Friday, December 18, 2009

The spirit of William Morris

It was cold last night; the temperature at 7:30 this morning was about 25 º F.

These cold nights bring with them a new responsibility for me: I have to remember to close the cold frames each afternoon. I do this when the sun begins to go down, ideally as soon as the sun no longer directly strikes the cold frames. Cold frames are like a dog: they don’t require much attention, but they do require your attention at least twice a day. And like dogs they are well worth it.

No, the cold frames are not bursting with bloom right now, but they are full of interest. It’s a real pleasure to go out on a cold morning and peer through the glass light and see signs of life.

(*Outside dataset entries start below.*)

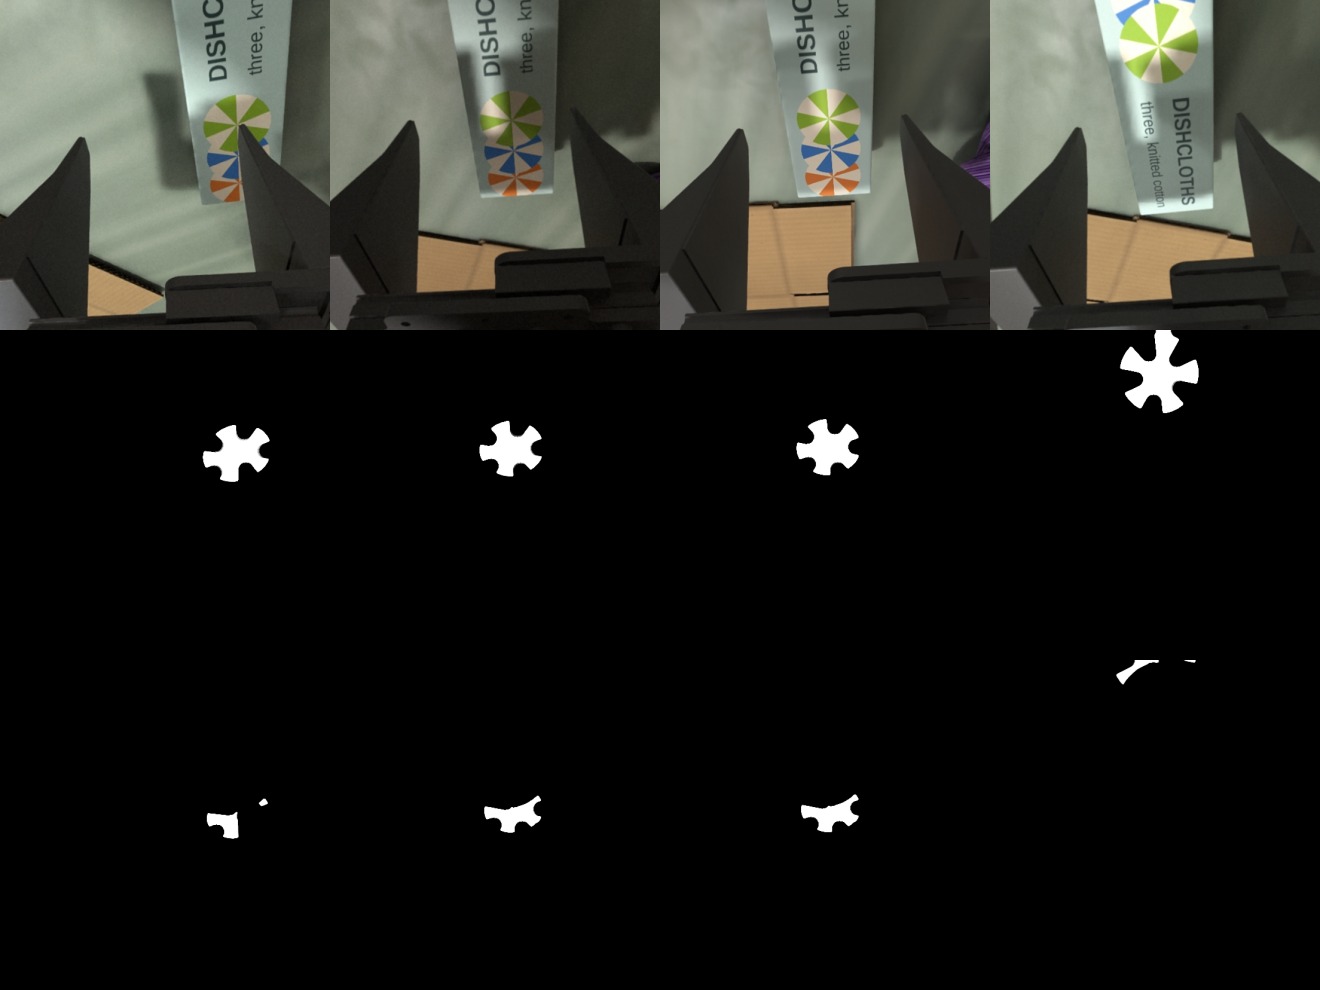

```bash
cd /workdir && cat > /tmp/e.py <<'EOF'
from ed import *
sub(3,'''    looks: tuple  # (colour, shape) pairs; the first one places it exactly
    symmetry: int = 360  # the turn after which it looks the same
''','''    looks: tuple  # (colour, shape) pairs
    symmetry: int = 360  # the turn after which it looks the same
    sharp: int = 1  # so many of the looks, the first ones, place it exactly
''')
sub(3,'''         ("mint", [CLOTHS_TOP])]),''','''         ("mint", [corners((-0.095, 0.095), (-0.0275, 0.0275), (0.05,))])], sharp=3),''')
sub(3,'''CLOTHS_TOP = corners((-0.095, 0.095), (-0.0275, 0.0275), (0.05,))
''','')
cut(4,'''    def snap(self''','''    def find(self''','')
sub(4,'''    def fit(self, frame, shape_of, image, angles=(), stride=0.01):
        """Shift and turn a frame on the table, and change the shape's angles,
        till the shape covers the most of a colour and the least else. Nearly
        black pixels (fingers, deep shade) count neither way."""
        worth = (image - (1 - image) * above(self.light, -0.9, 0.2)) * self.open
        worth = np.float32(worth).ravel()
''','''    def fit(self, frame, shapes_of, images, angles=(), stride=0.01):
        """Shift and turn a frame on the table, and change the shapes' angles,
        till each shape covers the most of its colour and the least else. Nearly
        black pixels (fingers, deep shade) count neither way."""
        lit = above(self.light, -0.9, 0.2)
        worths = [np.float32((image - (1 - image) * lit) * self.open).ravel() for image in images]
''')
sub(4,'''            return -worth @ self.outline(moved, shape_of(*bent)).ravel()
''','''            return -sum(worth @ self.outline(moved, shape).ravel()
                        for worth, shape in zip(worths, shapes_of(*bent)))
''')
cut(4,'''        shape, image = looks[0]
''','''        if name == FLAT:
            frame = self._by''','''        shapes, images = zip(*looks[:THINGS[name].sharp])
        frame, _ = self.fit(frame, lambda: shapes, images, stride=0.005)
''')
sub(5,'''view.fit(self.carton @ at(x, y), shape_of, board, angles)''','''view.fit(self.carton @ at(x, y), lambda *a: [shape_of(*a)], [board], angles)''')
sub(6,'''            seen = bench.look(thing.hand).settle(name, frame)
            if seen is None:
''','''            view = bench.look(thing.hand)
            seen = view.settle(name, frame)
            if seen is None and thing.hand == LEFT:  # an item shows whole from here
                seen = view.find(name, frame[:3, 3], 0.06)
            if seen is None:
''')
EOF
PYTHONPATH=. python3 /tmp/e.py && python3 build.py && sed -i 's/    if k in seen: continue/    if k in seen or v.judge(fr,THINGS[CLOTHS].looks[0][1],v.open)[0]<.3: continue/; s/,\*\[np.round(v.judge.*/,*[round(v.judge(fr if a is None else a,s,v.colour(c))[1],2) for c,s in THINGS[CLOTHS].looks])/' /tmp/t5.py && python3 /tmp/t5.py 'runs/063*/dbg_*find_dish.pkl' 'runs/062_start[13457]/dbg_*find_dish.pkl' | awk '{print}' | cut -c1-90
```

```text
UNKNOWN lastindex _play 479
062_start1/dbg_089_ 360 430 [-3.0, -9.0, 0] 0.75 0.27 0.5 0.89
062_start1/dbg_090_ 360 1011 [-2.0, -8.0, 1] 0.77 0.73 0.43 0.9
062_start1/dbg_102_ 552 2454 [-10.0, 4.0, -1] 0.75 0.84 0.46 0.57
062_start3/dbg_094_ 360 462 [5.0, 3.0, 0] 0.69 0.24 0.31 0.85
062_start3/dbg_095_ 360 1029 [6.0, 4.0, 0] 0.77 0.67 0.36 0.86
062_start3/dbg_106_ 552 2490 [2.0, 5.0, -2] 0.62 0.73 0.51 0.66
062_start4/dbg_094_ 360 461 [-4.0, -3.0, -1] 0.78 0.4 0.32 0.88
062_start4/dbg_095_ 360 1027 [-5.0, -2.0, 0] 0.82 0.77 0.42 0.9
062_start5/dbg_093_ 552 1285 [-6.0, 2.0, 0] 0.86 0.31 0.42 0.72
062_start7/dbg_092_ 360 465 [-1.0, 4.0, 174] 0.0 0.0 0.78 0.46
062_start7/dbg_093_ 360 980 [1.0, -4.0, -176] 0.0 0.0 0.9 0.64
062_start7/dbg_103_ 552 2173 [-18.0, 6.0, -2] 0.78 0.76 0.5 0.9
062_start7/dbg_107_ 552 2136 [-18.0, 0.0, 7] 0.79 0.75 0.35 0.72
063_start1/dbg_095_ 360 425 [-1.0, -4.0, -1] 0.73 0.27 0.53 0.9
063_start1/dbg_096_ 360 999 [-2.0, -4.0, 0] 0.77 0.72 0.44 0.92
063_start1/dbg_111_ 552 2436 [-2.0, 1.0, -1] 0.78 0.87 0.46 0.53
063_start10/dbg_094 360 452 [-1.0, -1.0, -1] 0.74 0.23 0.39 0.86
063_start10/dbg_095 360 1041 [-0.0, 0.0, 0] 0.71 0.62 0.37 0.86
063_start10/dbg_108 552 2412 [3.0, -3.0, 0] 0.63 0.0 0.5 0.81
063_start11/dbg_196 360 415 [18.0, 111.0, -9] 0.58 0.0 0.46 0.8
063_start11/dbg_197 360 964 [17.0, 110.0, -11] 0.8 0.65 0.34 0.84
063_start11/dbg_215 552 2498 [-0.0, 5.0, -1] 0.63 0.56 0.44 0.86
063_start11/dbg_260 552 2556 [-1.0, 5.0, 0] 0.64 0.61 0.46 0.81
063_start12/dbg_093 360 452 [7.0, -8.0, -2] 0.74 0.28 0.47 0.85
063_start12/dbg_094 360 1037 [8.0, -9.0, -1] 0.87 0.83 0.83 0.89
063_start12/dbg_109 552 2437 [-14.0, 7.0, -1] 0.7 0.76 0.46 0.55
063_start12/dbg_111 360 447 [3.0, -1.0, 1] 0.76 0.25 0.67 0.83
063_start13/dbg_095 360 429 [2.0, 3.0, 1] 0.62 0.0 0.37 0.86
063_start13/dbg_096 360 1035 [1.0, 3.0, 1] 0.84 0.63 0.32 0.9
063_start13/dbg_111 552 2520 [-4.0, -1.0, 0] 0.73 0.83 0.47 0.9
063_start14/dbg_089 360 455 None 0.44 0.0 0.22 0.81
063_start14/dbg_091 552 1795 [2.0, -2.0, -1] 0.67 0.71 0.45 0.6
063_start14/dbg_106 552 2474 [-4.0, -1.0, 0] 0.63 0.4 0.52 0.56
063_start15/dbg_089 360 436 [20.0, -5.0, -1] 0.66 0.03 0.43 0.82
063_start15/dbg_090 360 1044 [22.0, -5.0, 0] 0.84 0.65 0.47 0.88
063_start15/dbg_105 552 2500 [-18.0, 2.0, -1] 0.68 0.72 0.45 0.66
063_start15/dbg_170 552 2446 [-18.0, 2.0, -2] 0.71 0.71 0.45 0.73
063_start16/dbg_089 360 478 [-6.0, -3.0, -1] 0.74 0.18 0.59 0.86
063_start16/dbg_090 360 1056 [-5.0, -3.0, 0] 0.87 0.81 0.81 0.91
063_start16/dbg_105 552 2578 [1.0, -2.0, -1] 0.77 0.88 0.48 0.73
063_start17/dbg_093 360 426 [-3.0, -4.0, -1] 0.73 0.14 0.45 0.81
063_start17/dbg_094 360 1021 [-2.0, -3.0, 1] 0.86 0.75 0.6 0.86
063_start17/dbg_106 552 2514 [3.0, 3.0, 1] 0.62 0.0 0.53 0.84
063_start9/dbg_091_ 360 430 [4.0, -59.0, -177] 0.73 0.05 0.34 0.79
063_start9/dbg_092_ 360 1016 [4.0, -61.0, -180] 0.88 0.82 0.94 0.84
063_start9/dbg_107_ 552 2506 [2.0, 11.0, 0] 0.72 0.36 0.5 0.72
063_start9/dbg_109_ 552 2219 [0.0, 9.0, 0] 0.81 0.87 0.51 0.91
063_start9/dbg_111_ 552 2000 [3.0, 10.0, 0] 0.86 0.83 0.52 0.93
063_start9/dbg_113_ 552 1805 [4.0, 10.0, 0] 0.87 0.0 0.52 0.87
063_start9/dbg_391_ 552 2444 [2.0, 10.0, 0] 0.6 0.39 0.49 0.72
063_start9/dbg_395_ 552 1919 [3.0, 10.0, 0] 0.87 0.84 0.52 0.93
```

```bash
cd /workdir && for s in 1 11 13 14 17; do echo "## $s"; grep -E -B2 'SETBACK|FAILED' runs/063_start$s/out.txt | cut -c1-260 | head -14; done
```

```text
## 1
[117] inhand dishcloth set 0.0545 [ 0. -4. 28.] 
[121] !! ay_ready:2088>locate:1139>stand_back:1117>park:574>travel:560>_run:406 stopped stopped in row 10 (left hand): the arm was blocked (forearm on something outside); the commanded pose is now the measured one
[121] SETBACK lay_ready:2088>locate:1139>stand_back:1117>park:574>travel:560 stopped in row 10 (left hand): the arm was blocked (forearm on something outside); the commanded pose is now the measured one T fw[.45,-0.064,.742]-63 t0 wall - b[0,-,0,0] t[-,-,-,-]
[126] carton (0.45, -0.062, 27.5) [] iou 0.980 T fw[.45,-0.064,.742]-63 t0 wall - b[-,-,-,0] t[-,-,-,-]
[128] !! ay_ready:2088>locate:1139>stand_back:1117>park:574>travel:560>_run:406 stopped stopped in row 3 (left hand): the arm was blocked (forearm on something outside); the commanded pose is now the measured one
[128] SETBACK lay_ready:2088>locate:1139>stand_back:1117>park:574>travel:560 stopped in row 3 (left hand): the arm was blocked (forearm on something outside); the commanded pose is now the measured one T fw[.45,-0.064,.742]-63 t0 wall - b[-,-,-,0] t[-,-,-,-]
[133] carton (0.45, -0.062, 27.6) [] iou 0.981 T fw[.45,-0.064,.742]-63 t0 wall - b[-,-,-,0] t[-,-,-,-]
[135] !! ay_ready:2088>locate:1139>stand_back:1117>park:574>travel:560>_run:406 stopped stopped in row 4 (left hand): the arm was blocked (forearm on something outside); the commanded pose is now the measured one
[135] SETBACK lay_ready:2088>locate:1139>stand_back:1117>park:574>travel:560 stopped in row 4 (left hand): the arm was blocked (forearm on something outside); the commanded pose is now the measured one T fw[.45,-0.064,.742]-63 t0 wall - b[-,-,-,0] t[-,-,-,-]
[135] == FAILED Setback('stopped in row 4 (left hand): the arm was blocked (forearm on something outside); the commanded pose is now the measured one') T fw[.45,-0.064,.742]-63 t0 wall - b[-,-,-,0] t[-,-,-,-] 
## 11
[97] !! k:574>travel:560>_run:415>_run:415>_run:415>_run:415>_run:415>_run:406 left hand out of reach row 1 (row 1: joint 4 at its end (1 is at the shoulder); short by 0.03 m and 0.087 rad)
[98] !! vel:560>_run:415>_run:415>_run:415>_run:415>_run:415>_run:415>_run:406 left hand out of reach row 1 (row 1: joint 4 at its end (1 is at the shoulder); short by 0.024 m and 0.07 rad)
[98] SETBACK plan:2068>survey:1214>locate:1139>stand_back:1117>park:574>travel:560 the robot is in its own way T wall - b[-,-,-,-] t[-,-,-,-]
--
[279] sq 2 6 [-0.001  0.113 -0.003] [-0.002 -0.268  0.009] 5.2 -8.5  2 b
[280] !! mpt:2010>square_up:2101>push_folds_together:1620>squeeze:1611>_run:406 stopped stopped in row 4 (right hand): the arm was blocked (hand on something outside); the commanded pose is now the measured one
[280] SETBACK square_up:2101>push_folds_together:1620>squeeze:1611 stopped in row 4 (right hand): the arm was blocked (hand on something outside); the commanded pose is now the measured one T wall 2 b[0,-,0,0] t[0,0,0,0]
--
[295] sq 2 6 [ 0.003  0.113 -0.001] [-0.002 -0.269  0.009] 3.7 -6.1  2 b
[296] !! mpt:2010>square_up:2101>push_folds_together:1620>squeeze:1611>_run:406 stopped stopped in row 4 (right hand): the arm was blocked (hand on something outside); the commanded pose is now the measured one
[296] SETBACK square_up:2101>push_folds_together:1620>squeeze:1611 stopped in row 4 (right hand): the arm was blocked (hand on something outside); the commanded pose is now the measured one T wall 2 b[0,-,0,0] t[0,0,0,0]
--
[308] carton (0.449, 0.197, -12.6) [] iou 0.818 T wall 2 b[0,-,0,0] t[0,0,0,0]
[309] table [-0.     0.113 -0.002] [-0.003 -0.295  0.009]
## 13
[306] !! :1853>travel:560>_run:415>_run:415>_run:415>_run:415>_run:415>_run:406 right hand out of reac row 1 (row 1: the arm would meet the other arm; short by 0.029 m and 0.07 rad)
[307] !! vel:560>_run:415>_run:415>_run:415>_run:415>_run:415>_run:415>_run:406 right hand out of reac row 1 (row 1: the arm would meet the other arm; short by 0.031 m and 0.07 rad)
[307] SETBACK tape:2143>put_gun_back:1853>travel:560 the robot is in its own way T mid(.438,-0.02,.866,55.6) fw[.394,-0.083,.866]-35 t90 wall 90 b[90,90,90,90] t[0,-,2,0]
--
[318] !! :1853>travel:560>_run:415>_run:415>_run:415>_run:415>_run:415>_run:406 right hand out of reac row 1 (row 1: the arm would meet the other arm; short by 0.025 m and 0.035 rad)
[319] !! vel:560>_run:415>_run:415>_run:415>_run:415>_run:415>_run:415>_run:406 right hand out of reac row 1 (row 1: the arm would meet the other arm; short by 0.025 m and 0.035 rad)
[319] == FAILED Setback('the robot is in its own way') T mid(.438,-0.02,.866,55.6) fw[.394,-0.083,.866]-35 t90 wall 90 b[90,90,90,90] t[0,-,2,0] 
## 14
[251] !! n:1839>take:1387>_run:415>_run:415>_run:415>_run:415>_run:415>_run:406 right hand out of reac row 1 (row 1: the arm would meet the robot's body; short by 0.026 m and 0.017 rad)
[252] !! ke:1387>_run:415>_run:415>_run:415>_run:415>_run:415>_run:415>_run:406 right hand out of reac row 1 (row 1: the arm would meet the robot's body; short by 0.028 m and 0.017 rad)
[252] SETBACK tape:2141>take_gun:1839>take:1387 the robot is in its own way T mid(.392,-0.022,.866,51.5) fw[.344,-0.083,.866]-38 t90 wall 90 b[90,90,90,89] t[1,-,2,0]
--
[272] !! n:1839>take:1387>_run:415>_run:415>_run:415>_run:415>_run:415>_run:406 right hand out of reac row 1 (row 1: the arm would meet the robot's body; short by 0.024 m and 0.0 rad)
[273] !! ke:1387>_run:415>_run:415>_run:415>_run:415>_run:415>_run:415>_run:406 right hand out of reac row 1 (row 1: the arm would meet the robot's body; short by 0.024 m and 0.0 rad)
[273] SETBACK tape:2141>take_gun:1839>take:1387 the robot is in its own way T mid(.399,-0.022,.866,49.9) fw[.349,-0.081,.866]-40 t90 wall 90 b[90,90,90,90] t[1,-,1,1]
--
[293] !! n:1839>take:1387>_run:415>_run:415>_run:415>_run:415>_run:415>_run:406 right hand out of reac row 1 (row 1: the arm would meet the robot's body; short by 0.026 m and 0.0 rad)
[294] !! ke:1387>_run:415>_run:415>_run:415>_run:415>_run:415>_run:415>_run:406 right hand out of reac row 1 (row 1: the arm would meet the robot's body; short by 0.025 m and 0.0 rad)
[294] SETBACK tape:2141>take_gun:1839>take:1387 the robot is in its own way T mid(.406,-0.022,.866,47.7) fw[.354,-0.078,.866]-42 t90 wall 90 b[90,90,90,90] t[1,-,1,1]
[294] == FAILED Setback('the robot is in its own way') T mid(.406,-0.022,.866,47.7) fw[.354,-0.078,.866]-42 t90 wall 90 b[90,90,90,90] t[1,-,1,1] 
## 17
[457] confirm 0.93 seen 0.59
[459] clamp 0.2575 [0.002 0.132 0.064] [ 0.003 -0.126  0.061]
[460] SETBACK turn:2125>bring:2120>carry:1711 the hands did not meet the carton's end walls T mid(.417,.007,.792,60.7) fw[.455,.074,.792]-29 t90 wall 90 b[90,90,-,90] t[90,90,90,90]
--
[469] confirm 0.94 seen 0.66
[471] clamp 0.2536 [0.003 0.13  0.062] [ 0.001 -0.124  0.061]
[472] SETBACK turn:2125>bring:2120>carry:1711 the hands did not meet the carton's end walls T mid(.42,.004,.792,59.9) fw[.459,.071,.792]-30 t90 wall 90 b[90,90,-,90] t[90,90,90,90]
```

The cold frames here have a primary purpose of housing a wide collection of marginally hardy bulby odds and ends. But each year I slip in various things which provide a nice contrast to the largely grassy foliage of the bulbs. Certain woody plants for instance provide a good change of pace. This year the rooted cutting of Daphne odora already shows flower color. A hardy gardenia, a new Ruscus, several asarums, some Selaginella, rosemary and Cistus psilosepalus all provide foliage interest and, in the case of the flowering plants, the promise of flowers and fragrance eventually.

The cold frame also provides an answer to the question of what to do with the florist’s cyclamen. The house is too warm and the garden is too cold. It turns out that the cold frame is just right: the glass light of the cold frame bears a flourish of frost flowers on cold mornings, but under the glass the bright red flowers of the florist’s cyclamen presents a burst of intense color.

A clump of snowdrops dug from the garden this week now blooms serenely under the glass. Another sort of snow drop is all over the news now: beginning tomorrow night, we are expected to have a 5-12” snow fall.

I opened this piece by writing that there was not much in bloom in the cold frames now. But one of the less protected cold frames offered an unexpected seasonal bouquet yesterday morning. I don't know what I did to deserve such a decorative acanthus-leaf pattern of frost flowers: it's as if the spirit of William Morris himself had worked over the under surface of the light. I hope you enjoy it as much as I do.